Reste, en 1956, la question des effets spéciaux. Il faut reconnaître que John Huston s’en sort très bien. Autant pour la tempête que pour les apparitions du cétacé, tout est crédible et les transparences et autres maquettes — souvent le fléau des films de cette époque — fonctionnent ici sans que ce soit gênant (comme les transparences peuvent l’être chez Hitchcock, par exemple).
Ce combat d’un humain contre un être surpuissant a laissé bien évidemment des traces dans le cinéma américain. Le Jaws de Spielberg lui doit certainement beaucoup mais, malin, le Steven fait du squale un animal maléfique qui tient plus du Diable que de Dieu. Exit la métaphysique. En 1977, Le Bison blanc de J. Lee Thompson reprend la symbolique de Moby Dick, en adaptant un roman de Richard Sale qui semble transposer Melville dans l’Ouest américain.

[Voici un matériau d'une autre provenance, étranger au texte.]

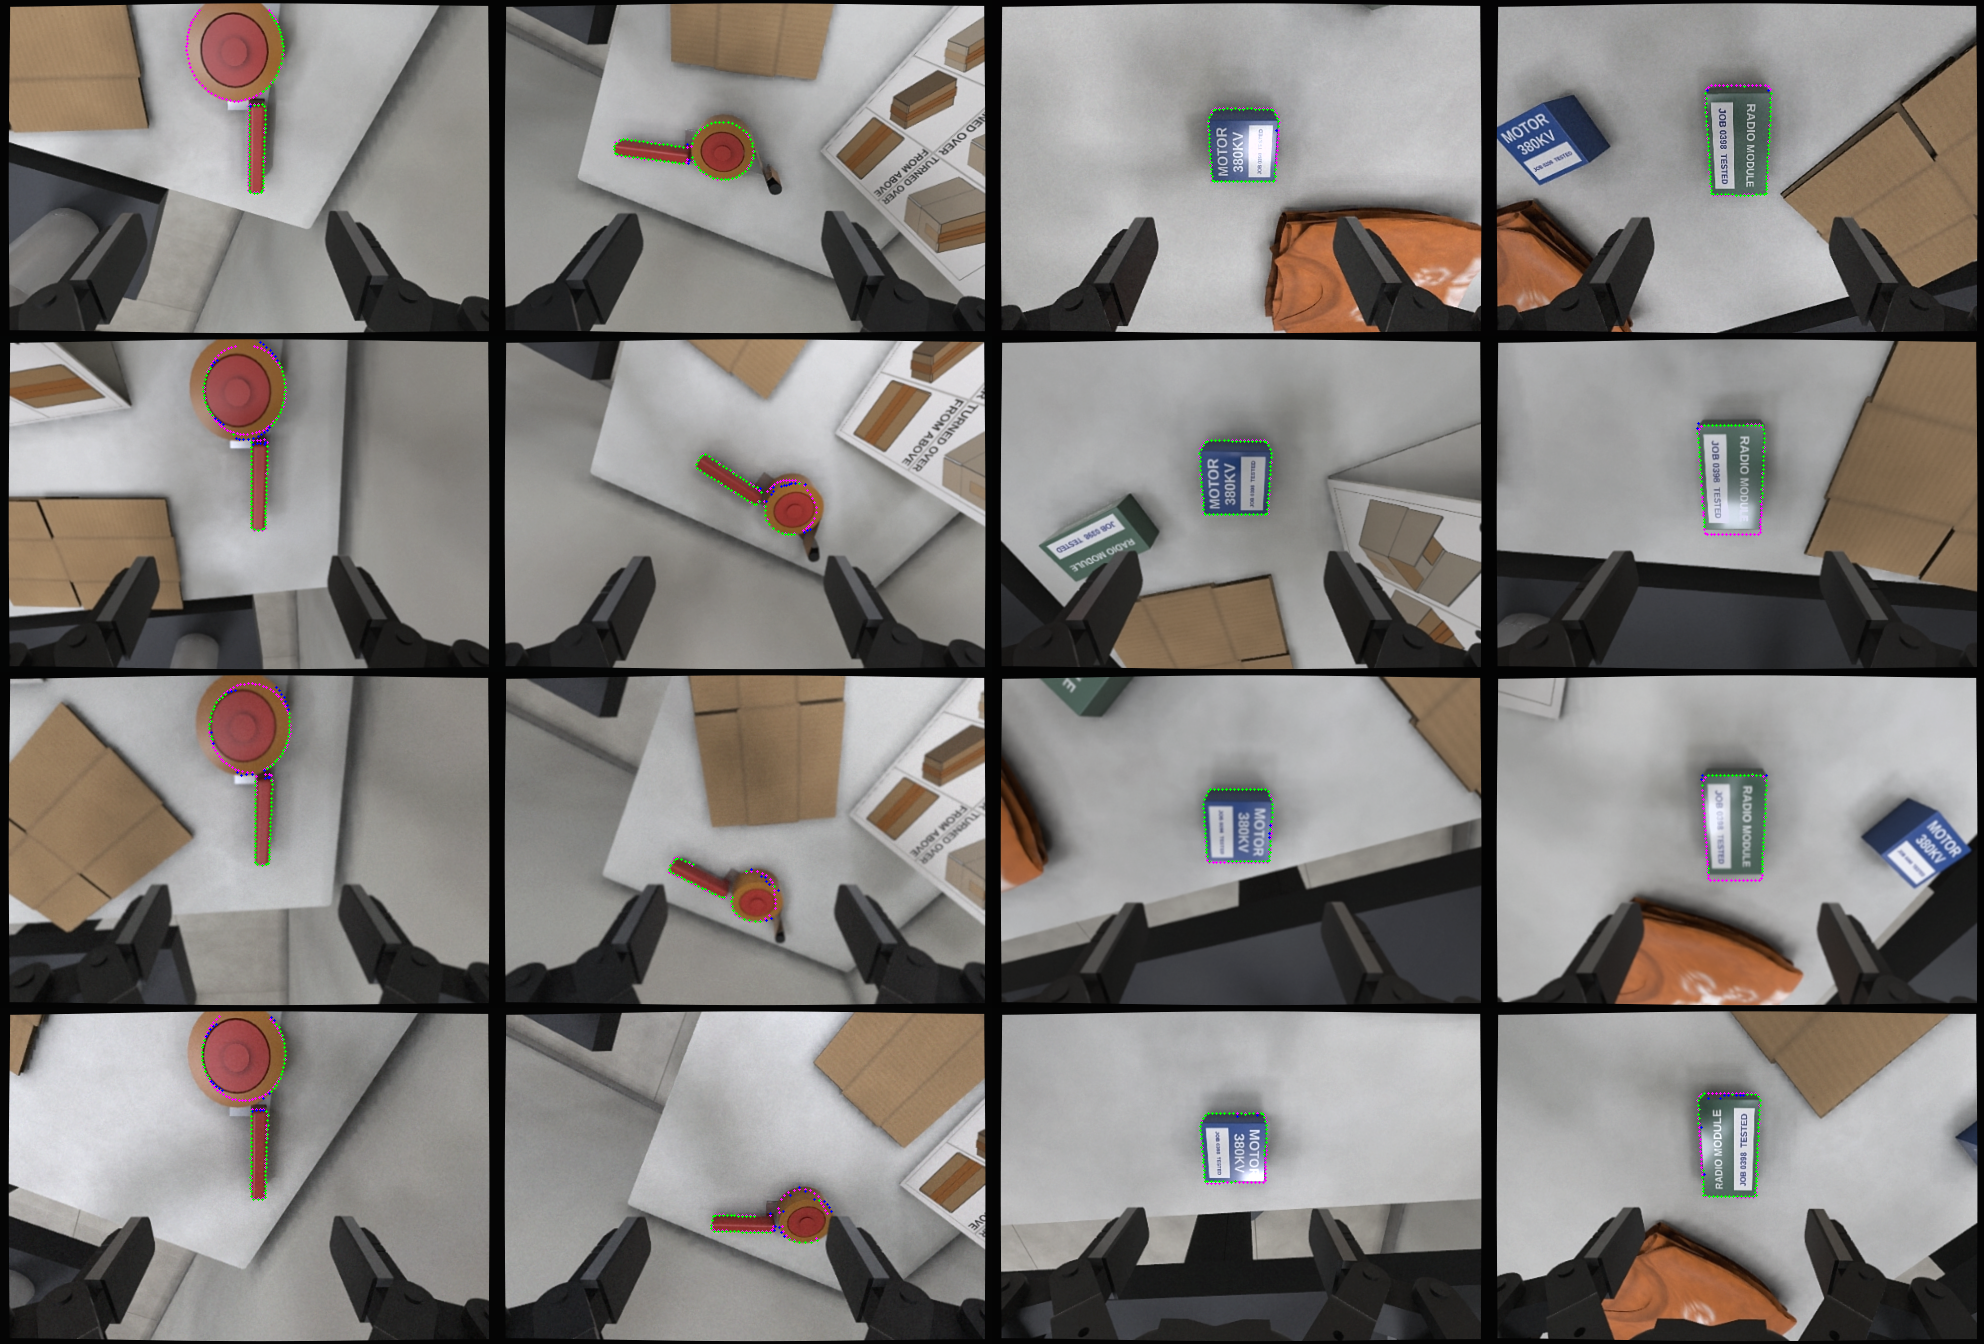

Depuis 1956 et cette œuvre de John Huston, quelques films et téléfilms ont essayé de porter à l’écran ce récit fantastique. Il n’empêche que c’est Gregory Peck et ses compagnons — joués par de sacrées gueules de cinéma, outre ceux déjà cités : Harry Andrews, Leo Genn, Noel Purcell, Mervyn Johns — qui resteront ancrés dans nos mémoires.
Jean-Charles Lemeunier
Moby Dick
Année : 1956
Origine : États-Unis
Réal. : John Huston
Scén. : John Huston, Ray Bradbury d’après Herman Melville
Photo : Oswald Morris, Freddie Francis
Musique : Philip Sainton
Montage : Russell Lloyd
Durée : 115 min
Avec Gregory Peck, Richard Basehart, Leo Genn, Orson Welles, Harry Andrews, James Robertson Justice, Friedrich von Ledebur, Bernard Miles, Philip Stainton, Noel Purcell, Edric Connor, Mervyn Johns, Royal Dano, Francis De Wolff…
Sortie en DVD et Blu-ray par BQHL le 5 août 2025.